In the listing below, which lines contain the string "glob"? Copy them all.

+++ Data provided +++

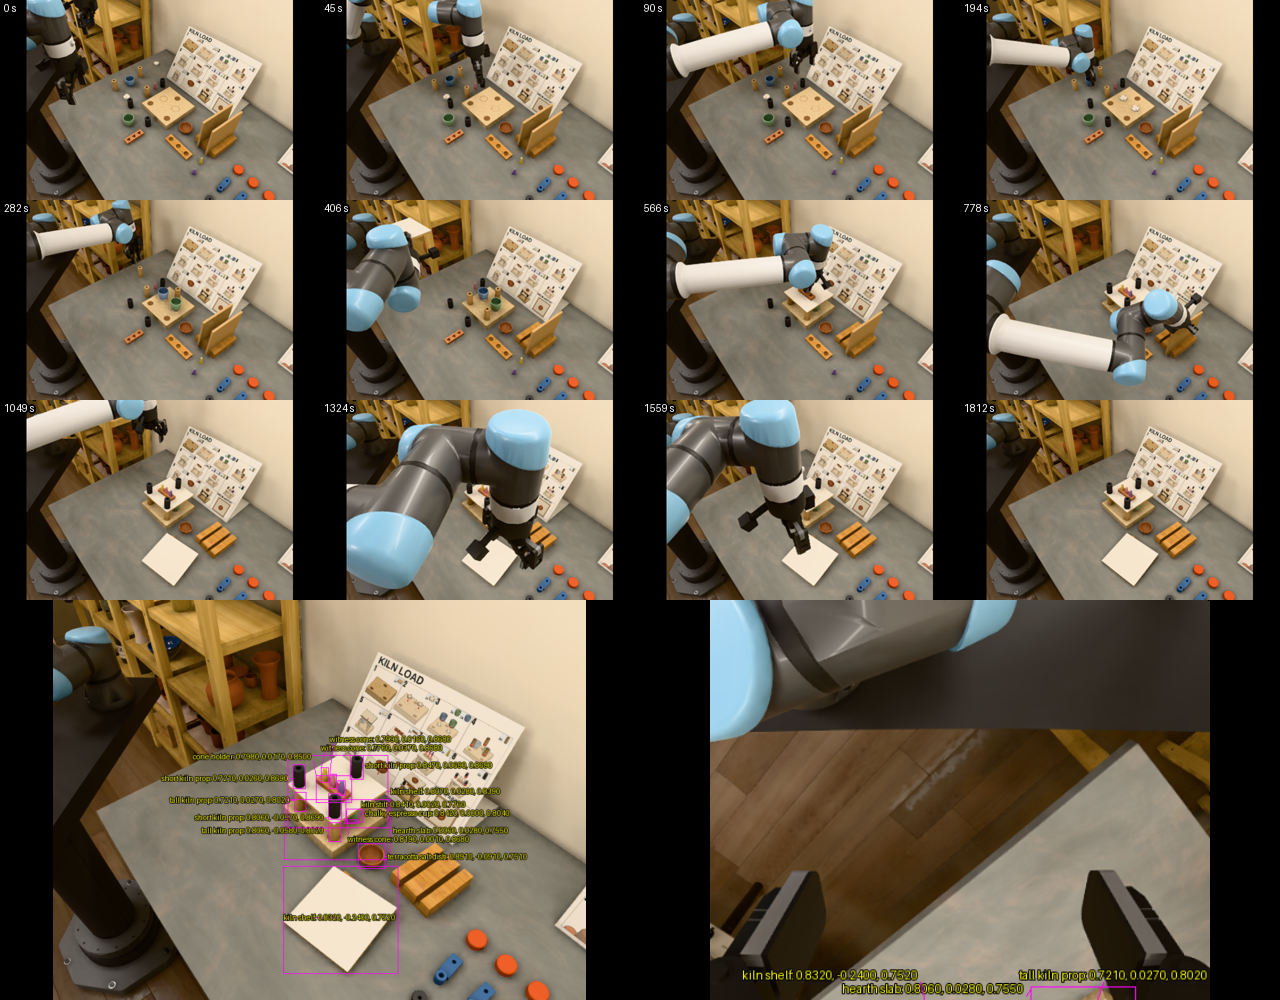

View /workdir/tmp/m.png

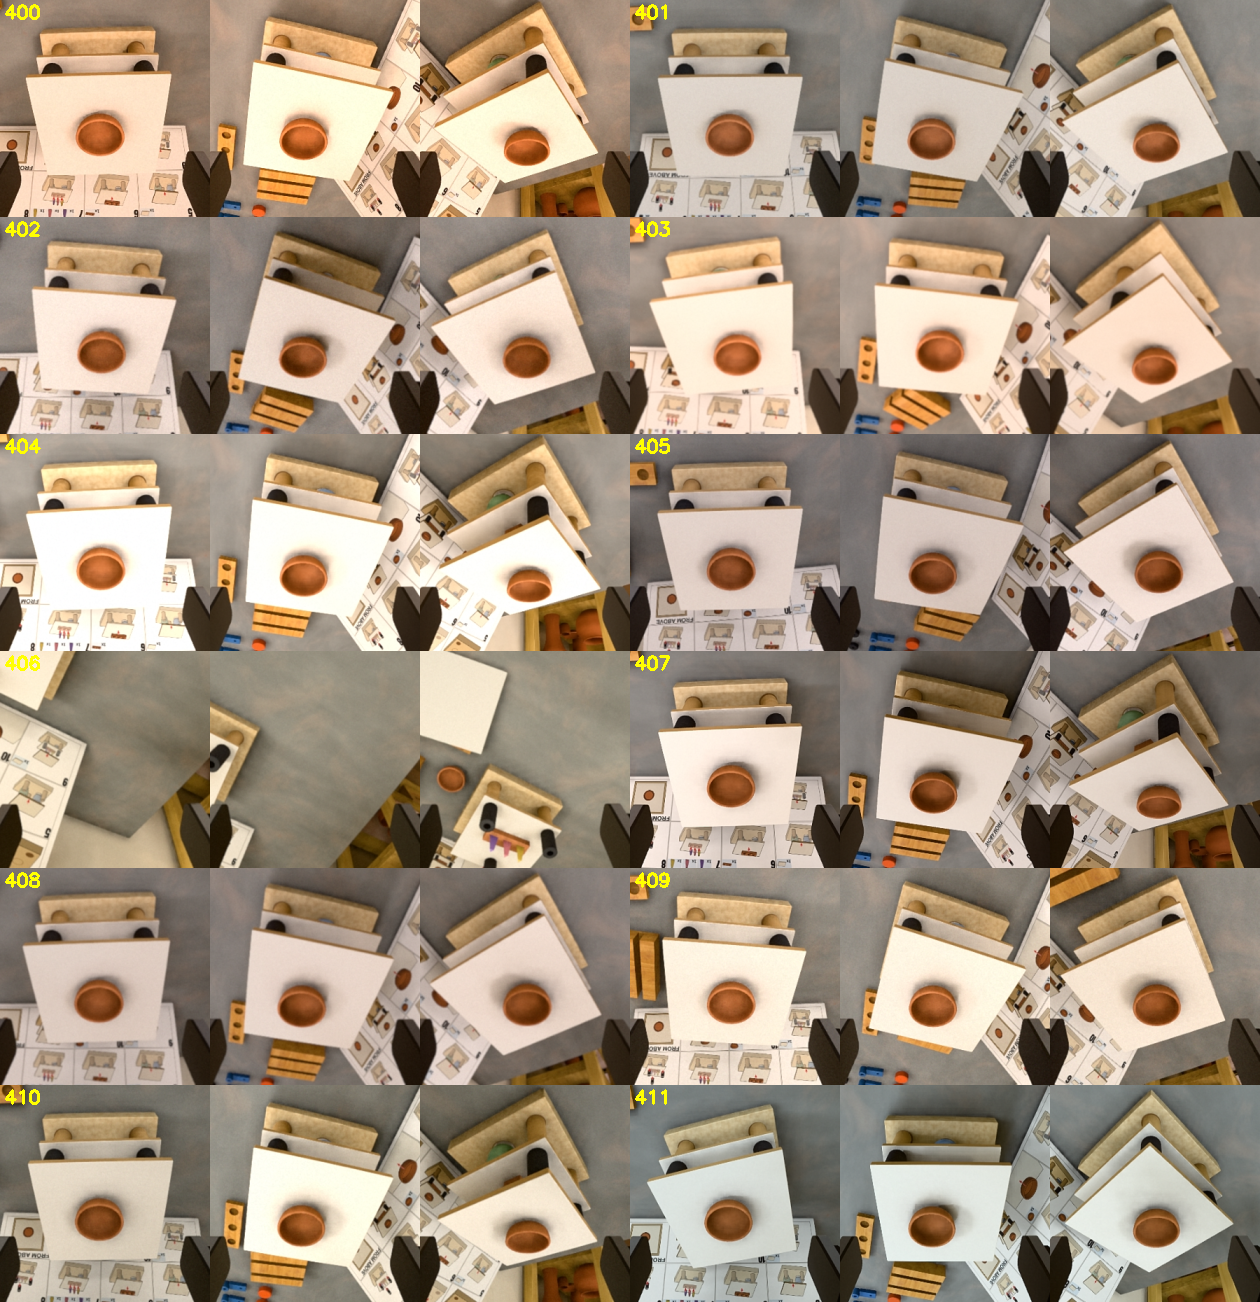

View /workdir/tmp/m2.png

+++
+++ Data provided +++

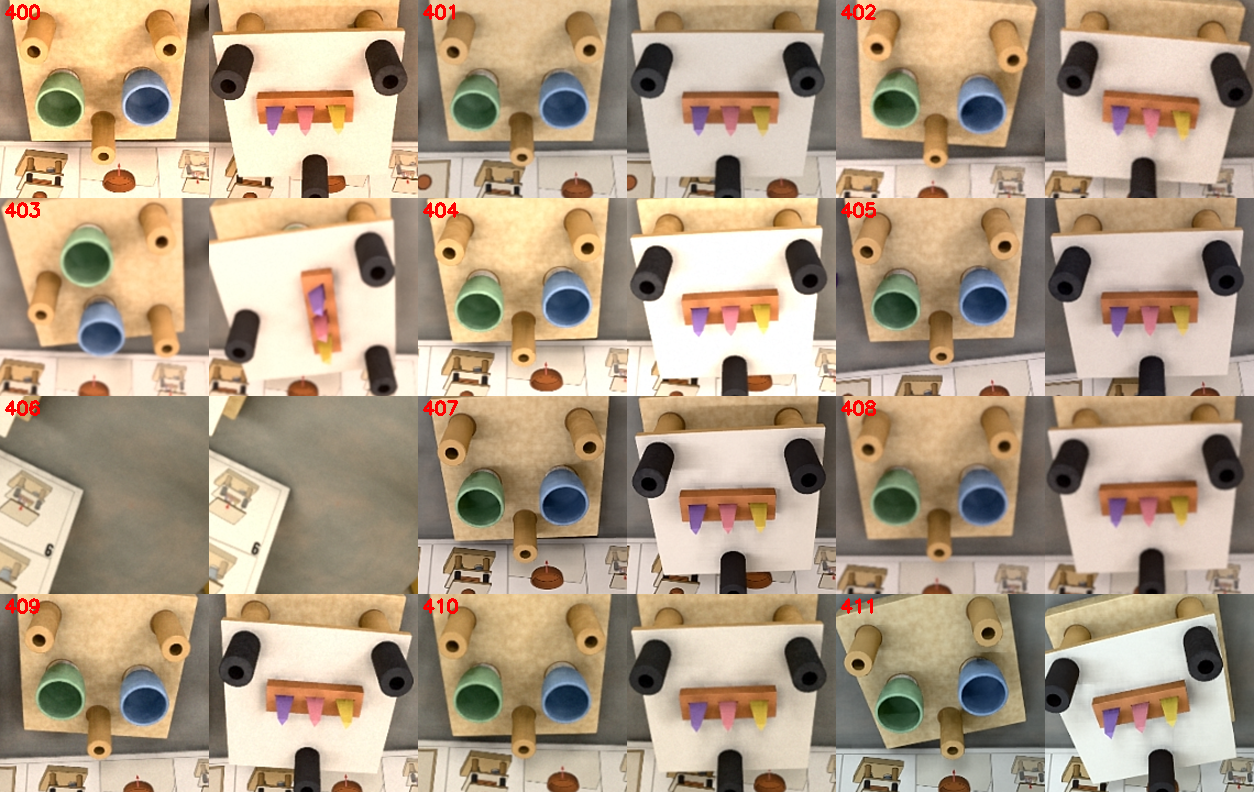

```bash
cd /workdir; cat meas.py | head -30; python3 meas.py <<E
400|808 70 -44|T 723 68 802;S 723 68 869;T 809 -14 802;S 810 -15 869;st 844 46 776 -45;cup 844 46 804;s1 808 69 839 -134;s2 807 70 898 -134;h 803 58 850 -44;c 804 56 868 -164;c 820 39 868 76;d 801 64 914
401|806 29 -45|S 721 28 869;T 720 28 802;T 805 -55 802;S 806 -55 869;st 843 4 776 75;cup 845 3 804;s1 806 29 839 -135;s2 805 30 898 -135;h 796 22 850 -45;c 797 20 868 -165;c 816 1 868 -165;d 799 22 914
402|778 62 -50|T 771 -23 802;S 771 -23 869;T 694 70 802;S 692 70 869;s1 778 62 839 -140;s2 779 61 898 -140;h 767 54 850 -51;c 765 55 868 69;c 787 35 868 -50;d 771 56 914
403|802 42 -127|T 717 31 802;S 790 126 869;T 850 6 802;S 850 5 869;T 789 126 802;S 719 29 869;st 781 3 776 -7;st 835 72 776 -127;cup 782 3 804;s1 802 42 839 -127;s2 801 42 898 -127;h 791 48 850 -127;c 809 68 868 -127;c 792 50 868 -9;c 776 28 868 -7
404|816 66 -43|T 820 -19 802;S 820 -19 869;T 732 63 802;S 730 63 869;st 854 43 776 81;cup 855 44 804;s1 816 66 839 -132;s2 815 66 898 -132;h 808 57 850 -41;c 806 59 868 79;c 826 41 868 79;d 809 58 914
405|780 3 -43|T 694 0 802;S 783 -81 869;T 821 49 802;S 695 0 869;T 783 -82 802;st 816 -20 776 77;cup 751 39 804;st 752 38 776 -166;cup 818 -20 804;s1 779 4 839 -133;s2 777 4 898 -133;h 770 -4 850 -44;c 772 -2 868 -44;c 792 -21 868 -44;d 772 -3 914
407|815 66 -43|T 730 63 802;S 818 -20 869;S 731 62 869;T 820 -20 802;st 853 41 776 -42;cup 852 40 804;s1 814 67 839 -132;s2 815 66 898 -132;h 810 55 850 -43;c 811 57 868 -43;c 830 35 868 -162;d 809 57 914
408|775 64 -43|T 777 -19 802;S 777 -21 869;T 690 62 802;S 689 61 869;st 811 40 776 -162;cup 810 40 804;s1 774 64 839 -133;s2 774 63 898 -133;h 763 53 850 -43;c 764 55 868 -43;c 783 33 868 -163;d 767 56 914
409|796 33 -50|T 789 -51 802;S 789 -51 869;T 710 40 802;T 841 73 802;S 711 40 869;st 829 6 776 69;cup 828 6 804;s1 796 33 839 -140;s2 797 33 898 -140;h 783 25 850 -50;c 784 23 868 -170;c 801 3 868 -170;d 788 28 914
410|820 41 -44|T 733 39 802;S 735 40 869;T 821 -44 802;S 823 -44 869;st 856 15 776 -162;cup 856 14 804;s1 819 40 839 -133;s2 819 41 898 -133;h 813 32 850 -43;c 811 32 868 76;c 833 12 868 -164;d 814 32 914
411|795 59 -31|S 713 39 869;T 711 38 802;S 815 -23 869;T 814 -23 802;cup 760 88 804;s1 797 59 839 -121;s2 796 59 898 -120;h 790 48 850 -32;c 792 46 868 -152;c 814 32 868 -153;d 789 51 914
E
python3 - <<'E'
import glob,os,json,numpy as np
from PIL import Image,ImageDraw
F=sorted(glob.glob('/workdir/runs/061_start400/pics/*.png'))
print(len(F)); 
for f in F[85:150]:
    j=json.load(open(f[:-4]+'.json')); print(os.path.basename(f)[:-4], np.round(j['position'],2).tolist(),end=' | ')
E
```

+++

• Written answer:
import glob,os,json,numpy as np
F=sorted(glob.glob('/workdir/runs/061_start400/pics/*.png'))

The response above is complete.